Healthy, happy neurons with PTEN deletion. The image shows neurons that give rise to the corticospinal tract (CST) immunostained for a molecule that reflects activation of a growth-promoting pathway (the phosphorylated form of ribosomal protein S6).

We’ve been reporting regularly on our progress in the CST/PTEN project to develop interventions to regenerate nerve connections (axons) after spinal cord injury (SCI). The latest advance is described in a paper by Erin Gutilla, an M.D./Ph.D. student in Os Steward’s lab, reporting that long-term deletion of PTEN in neurons not only isn’t harmful; it causes neurons to grow and...well, look young again.

PTEN negatively regulates an intracellular signaling pathway called AKT/mTOR. In early development, the pathway is turned on by growth factors acting through receptors, which stimulates cell division and cell growth. As organisms mature to adulthood, PTEN turns on and shuts down AKT/mTOR. So, deleting PTEN takes the brakes off of the growth-promoting AKT/mTOR pathway, which enables nerve cells to regenerate their axons after spinal cord injury. In essence, what PTEN deletion seems to do is turn back the developmental clock to make neurons into early teenagers in a growth spurt.

Like almost every powerful therapy, however, there are potential concerns. Turning nerve cells into early teenagers primes them for a growth spurt, but as we all know, teenagers can be difficult. Parents sometimes may wonder whether an alien has taken over a teenager’s body. I could go on, but enough on that…

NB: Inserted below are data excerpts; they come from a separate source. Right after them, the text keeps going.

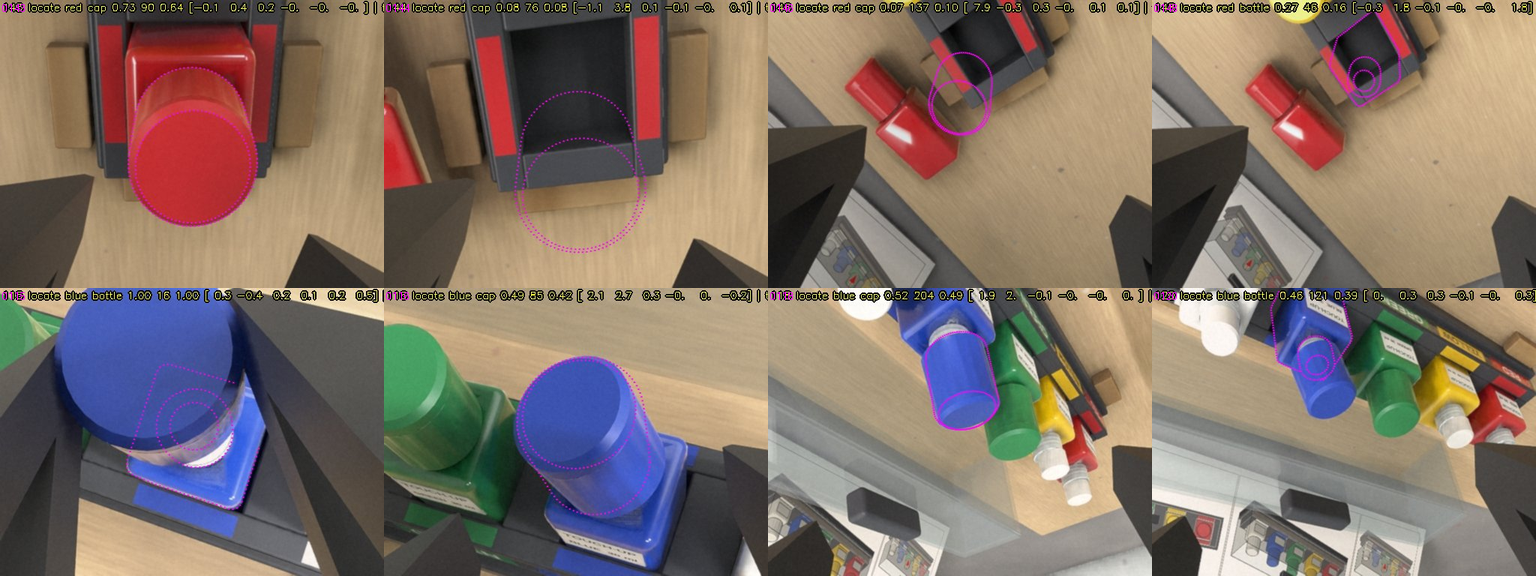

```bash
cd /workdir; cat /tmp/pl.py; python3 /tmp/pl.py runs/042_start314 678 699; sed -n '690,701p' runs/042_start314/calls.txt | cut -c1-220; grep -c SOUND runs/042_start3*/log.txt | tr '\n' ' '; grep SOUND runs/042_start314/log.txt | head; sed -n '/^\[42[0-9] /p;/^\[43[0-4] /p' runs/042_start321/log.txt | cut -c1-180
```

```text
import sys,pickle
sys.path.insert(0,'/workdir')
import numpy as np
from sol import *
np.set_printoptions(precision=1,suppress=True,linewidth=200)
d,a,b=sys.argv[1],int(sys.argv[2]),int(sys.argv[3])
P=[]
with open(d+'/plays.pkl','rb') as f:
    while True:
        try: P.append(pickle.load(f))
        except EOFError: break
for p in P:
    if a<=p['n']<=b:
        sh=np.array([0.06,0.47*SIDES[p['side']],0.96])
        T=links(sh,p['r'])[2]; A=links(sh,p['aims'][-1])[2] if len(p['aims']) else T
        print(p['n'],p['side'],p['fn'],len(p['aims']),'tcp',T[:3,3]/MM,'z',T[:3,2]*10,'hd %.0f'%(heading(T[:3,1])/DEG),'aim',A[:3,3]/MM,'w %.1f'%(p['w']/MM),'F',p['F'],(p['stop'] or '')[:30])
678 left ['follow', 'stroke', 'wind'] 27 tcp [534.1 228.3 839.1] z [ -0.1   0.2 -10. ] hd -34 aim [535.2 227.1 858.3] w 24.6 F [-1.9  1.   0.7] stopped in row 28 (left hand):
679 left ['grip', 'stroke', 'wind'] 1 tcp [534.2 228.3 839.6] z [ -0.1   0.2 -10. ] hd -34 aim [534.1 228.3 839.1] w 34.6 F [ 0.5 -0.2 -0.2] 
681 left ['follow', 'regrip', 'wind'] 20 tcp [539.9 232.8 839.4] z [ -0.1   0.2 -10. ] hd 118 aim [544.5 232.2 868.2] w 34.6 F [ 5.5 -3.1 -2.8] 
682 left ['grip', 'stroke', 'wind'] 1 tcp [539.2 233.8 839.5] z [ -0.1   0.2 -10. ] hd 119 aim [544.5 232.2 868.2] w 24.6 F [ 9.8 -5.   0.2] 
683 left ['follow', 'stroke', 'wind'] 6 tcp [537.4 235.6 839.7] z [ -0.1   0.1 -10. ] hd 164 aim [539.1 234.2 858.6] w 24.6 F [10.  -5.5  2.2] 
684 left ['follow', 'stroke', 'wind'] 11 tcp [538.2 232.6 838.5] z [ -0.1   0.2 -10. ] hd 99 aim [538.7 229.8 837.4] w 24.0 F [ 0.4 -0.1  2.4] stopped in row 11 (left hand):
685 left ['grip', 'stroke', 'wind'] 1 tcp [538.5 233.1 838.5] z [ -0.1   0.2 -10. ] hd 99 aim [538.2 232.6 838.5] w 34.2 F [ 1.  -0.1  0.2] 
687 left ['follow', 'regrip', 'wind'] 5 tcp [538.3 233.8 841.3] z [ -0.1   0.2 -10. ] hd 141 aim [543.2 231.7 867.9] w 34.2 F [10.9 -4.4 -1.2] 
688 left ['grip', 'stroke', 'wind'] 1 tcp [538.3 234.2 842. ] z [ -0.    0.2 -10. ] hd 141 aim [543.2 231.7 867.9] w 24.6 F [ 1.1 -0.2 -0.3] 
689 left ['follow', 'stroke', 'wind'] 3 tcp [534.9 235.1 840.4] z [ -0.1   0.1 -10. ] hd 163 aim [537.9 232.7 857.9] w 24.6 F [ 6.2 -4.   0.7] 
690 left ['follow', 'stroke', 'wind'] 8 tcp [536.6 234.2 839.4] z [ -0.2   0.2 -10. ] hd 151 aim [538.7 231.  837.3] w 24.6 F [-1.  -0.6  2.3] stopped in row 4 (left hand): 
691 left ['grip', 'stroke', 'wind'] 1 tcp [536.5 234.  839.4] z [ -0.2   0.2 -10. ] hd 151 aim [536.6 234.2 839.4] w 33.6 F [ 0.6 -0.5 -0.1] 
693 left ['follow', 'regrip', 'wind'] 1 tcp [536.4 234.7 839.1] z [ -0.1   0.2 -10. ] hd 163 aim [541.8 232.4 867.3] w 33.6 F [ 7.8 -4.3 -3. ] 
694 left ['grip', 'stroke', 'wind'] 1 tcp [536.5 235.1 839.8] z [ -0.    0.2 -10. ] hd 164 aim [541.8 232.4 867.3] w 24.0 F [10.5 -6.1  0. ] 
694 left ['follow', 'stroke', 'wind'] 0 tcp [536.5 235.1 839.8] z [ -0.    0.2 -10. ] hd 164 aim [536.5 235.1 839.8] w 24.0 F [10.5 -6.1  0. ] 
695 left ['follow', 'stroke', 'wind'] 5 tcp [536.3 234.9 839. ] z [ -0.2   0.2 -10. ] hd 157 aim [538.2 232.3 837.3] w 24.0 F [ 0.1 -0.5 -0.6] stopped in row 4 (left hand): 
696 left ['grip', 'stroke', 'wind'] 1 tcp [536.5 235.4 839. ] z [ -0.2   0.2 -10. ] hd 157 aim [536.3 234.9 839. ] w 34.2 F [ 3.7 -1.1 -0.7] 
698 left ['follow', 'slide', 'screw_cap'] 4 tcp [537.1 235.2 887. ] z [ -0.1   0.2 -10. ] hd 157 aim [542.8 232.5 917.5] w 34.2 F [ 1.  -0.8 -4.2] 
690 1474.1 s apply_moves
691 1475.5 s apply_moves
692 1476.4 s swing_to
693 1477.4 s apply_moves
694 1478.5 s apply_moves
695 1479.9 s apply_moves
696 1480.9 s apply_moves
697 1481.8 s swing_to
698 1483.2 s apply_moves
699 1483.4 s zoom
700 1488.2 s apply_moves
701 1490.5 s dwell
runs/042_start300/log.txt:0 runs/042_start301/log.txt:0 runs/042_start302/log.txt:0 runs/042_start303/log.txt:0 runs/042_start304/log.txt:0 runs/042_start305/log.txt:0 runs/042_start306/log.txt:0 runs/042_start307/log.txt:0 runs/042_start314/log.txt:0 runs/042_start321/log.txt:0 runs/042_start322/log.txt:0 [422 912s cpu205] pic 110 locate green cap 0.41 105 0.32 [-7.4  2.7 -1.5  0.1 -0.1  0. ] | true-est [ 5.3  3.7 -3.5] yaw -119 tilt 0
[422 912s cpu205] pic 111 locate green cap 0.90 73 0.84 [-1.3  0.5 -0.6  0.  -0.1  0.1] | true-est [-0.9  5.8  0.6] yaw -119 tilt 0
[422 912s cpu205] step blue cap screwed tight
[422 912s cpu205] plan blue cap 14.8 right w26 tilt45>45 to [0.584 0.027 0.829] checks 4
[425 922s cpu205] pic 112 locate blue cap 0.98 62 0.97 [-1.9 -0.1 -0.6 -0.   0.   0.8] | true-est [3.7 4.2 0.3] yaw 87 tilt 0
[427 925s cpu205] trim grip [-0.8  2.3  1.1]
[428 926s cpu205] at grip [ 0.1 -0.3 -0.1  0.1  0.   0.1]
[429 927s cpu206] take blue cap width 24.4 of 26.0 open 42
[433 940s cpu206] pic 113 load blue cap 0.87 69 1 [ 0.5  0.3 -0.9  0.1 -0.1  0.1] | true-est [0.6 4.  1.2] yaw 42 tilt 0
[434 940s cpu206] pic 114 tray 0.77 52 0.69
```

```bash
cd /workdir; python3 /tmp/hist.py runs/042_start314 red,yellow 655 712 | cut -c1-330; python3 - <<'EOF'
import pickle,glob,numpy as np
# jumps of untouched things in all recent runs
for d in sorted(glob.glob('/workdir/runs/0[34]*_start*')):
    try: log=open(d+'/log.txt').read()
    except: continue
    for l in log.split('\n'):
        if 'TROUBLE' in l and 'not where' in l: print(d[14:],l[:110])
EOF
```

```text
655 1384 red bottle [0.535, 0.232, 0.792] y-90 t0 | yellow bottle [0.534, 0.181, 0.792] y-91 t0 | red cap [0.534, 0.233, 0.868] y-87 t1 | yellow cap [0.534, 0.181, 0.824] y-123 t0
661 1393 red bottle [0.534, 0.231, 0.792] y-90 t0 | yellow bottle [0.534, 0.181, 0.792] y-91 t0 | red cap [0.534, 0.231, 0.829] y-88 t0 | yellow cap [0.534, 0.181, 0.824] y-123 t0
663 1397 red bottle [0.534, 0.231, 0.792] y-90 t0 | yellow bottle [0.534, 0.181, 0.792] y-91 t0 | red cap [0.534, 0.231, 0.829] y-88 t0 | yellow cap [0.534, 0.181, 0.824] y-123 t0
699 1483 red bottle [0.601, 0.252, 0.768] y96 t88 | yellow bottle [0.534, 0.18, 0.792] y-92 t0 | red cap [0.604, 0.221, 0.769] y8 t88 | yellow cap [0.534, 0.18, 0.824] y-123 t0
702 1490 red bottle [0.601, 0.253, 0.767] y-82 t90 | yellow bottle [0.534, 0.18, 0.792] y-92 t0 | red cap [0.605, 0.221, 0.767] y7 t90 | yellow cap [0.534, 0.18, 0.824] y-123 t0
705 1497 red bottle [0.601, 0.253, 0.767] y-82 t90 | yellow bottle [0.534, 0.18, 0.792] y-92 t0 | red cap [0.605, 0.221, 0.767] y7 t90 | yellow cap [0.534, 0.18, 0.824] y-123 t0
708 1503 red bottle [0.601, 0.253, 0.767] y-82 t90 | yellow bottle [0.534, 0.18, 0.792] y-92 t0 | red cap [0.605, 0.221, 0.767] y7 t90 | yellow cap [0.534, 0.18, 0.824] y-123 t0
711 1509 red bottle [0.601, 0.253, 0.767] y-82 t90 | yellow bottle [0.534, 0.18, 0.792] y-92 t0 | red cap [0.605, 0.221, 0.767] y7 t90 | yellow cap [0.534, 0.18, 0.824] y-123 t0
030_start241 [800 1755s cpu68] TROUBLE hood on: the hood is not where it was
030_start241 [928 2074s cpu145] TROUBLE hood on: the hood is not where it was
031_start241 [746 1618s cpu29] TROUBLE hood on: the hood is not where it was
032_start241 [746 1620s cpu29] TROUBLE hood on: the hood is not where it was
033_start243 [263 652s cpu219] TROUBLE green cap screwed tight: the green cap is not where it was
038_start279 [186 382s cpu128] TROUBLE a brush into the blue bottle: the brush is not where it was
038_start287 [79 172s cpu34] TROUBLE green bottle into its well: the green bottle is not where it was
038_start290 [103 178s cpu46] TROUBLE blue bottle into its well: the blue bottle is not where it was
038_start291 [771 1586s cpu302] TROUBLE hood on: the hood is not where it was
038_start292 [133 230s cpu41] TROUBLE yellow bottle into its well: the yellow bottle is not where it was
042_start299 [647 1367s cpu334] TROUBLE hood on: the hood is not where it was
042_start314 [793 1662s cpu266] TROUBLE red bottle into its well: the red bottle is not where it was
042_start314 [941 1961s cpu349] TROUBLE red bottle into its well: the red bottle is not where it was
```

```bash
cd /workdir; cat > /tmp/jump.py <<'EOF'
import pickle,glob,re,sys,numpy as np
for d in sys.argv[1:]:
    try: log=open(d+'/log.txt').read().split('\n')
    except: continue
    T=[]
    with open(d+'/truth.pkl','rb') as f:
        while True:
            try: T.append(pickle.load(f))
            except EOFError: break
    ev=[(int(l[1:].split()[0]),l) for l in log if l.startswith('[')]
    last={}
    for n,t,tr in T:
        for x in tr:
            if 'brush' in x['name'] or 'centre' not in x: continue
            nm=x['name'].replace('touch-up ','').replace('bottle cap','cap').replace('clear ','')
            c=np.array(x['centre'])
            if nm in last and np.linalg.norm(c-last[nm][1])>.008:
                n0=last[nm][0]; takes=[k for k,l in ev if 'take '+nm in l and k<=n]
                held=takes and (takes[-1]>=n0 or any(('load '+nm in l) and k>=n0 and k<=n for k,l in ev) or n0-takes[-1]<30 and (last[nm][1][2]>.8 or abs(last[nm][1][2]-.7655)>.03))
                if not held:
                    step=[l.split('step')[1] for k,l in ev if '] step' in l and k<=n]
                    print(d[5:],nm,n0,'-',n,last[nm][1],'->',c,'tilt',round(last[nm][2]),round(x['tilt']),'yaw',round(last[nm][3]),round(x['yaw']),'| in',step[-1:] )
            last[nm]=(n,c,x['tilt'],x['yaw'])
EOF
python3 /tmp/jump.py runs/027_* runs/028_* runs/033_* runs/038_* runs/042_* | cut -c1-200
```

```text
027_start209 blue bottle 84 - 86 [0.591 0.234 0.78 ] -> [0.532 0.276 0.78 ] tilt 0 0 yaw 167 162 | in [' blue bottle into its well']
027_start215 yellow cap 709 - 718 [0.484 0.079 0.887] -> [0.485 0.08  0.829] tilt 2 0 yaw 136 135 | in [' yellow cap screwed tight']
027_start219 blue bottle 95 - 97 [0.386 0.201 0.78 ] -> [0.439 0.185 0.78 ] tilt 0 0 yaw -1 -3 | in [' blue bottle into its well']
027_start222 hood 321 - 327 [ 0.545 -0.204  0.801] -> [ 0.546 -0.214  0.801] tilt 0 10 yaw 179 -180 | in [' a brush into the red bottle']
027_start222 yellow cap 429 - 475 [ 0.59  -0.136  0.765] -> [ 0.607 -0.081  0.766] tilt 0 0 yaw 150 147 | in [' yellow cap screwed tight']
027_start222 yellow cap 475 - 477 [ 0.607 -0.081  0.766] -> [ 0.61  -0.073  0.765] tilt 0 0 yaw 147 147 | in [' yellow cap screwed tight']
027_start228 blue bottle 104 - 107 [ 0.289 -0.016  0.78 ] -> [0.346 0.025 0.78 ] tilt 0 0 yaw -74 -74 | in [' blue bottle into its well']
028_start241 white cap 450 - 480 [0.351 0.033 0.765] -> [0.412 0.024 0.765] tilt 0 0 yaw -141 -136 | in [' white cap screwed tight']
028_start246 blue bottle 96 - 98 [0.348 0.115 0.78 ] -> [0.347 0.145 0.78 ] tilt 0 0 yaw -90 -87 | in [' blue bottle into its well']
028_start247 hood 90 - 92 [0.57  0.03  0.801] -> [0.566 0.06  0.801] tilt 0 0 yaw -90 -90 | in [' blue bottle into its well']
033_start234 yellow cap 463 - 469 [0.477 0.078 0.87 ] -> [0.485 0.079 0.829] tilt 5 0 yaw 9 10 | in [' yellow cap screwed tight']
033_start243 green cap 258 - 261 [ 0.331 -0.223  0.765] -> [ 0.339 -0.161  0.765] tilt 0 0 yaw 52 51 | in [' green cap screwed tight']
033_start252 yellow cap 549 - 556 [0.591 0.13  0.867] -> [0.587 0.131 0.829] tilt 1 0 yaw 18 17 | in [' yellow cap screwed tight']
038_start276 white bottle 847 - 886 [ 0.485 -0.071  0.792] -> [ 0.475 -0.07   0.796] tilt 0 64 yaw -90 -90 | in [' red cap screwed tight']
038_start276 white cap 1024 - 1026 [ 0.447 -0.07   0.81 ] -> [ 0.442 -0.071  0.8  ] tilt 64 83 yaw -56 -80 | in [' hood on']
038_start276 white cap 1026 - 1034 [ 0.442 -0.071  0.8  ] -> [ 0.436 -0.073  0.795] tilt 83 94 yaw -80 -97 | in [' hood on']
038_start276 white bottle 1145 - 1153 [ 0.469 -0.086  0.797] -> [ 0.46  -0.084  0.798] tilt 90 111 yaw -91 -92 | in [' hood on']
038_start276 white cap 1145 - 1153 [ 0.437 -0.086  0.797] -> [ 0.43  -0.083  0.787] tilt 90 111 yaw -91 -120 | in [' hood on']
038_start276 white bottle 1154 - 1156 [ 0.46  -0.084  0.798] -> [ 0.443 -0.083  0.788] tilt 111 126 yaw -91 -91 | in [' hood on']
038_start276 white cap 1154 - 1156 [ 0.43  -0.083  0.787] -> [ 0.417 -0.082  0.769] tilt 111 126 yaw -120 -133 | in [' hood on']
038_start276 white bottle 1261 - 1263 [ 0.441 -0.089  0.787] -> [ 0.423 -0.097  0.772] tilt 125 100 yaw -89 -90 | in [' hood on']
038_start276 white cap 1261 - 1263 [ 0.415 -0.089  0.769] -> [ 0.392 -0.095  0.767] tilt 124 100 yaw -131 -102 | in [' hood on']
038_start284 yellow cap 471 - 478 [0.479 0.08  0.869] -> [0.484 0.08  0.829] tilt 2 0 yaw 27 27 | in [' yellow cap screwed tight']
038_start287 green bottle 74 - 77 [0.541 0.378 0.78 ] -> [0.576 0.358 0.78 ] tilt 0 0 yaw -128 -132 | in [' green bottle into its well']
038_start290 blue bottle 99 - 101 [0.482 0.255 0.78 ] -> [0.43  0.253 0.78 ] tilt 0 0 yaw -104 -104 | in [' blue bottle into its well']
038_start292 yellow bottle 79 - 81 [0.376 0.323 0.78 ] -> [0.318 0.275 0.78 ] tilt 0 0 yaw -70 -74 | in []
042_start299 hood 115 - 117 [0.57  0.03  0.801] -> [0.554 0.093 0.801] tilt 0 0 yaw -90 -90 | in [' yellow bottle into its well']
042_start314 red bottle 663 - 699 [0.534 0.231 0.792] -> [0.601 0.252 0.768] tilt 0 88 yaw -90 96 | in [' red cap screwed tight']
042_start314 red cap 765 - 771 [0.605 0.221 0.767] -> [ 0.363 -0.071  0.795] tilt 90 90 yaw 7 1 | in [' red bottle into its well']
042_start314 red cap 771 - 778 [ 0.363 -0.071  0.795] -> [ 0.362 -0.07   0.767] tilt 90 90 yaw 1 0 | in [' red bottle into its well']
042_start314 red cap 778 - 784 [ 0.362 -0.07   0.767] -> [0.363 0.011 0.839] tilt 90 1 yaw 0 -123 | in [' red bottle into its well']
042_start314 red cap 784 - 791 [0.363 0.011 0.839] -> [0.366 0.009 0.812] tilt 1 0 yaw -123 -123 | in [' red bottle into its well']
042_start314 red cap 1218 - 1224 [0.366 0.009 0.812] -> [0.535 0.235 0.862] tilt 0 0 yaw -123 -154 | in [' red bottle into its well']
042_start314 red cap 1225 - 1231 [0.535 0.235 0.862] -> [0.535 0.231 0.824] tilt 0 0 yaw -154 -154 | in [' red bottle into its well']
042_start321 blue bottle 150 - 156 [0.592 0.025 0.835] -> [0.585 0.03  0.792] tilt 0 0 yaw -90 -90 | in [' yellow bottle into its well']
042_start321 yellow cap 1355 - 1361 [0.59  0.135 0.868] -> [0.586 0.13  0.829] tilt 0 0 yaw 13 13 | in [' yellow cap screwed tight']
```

One concern was that deleting PTEN might increase the risk of tumors. PTEN is a tumor suppressor gene. Mutations in PTEN have been identified in many cancers, and mutating PTEN in early development can cause overgrowth of the brain, called macrocephaly. For these reasons, it was important to determine whether there were negative consequences of deleting PTEN in nerve cells in the way that was needed to induce regeneration.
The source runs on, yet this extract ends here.